В чем держится душа моя, помимо тела? В комплекте чистого белья, белее мела.
. . . На лавке спящий крепким сном глаза в ночи откроет дворник, а перед ним не управдом — всеобщей трезвости поборник.
А перед ним — небесный свод, похожий очень на зверинец, где лебедь клычет, бык ревет в надежде получить гостинец.
Зверей с руки кормить нельзя, но он пойдет на преступленье. Ужасно жаль ему зверья за их страданья и мученья.
. . . Много места он не занимал и теперь лежит, как карандаш, маменькой положенный в пенал, в маленьком гробу товарищ наш.

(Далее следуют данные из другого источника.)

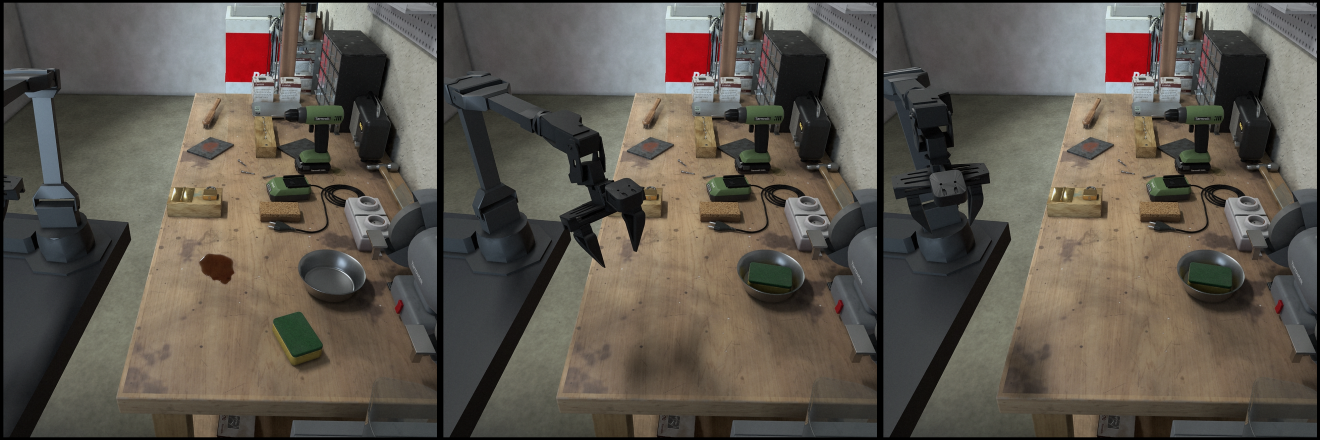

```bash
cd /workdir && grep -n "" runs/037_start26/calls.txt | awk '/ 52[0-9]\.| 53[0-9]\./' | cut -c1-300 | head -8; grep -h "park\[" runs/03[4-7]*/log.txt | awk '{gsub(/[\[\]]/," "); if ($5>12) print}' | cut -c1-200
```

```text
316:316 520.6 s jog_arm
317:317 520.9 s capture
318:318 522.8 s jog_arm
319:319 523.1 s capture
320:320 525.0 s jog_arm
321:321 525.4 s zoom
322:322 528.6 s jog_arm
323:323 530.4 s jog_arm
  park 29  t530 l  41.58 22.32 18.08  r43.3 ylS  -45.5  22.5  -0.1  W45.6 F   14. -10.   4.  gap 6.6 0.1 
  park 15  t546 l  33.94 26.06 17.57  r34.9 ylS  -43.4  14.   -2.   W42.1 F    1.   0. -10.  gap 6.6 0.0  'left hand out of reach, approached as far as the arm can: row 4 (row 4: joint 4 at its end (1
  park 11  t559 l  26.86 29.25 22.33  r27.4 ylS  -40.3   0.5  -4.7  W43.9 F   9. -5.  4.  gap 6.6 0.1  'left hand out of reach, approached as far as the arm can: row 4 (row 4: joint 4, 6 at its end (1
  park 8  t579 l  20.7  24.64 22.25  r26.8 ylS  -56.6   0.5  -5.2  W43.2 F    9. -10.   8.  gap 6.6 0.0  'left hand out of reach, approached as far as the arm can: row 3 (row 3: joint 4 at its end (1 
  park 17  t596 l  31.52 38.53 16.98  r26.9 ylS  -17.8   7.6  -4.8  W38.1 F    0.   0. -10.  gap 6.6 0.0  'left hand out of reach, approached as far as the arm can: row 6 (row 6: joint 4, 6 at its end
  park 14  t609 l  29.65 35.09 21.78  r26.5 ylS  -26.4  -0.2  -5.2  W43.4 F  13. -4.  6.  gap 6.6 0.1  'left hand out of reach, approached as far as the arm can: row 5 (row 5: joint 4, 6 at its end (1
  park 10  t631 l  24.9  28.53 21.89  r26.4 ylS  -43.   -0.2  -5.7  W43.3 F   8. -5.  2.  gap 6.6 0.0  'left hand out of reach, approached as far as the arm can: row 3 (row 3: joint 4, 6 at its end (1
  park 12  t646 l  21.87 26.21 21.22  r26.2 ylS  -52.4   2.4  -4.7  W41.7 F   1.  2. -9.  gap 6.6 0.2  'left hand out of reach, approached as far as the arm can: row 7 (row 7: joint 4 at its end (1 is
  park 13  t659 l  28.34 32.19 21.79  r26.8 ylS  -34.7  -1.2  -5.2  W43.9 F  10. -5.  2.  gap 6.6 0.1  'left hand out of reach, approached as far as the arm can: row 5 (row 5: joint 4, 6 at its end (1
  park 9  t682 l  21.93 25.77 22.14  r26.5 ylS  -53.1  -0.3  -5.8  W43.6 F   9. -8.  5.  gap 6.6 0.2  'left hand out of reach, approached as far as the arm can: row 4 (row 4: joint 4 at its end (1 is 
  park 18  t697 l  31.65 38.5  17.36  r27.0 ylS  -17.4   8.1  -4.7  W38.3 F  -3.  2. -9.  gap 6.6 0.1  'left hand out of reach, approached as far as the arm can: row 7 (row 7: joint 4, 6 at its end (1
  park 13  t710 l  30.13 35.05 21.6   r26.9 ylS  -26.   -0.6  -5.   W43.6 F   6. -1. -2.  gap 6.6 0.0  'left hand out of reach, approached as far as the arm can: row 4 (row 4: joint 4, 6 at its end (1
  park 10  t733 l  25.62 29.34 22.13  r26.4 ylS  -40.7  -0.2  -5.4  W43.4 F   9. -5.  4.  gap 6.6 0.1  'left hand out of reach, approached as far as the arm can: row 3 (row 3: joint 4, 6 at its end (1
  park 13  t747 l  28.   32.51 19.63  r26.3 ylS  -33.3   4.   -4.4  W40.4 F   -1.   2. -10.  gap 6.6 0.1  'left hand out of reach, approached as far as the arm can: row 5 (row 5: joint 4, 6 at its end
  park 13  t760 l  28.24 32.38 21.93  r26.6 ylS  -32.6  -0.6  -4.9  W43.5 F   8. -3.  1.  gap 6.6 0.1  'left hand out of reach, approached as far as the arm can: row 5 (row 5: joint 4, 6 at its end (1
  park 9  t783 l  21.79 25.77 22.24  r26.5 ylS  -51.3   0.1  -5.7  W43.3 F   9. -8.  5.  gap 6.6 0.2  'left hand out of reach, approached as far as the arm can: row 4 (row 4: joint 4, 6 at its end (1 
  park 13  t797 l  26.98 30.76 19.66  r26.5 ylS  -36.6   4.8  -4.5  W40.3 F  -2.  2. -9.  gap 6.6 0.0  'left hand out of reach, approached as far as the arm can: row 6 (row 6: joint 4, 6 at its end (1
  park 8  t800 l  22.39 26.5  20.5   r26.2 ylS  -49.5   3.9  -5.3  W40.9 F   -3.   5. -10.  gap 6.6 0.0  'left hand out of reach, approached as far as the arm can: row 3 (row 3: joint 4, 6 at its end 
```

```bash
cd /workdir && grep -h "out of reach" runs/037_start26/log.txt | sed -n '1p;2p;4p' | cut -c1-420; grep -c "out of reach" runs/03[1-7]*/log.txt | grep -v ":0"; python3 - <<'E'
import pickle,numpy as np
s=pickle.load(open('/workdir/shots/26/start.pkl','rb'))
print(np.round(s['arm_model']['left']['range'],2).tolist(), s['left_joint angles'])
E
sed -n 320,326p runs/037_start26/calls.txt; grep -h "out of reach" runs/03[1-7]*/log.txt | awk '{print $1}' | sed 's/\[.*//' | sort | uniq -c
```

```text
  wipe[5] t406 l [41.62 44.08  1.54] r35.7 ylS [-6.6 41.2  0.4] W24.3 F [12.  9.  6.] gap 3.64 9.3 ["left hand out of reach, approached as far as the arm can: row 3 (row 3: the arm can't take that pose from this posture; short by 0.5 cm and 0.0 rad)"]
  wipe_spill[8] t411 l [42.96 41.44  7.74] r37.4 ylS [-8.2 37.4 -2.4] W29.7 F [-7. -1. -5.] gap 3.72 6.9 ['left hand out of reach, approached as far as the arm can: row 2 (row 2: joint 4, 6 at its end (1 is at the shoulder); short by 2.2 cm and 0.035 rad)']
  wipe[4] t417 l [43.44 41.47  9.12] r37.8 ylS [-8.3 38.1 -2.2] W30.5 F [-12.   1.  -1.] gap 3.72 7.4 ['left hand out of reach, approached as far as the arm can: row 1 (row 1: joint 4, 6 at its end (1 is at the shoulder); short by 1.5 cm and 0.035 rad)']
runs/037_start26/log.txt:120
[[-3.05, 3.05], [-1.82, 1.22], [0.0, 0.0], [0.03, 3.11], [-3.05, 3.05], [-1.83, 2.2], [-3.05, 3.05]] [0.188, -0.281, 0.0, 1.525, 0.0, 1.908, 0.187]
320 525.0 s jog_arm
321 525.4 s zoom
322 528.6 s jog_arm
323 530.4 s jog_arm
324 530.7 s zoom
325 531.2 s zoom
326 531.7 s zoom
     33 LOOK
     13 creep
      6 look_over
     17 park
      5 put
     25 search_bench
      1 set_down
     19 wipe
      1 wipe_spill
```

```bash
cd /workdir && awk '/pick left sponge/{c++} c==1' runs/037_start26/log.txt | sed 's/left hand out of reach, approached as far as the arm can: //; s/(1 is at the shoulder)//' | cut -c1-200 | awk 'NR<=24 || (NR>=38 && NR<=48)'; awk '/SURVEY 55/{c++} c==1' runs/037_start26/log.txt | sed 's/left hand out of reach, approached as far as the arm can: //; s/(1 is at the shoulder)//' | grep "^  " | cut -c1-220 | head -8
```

Избежать хотел я слова гроб, но не смог синоним подыскать. Чтобы не писать о смерти в лоб, изловчился я, хотел солгать. Правдой я хотя и дорожу, от обиды закусил губу, думал, ни за что не напишу, что товарищ мой лежит в гробу.
. . . Ночью темной заключить в объятья проводницу спального вагона, молча, невзирая на проклятья, спрыгнуть в снег с высокого перрона.
В лунном свете узкая тропинка в тростниковых зарослях петляет, и трещит тростник, как грампластинка, что на ровном месте заедает.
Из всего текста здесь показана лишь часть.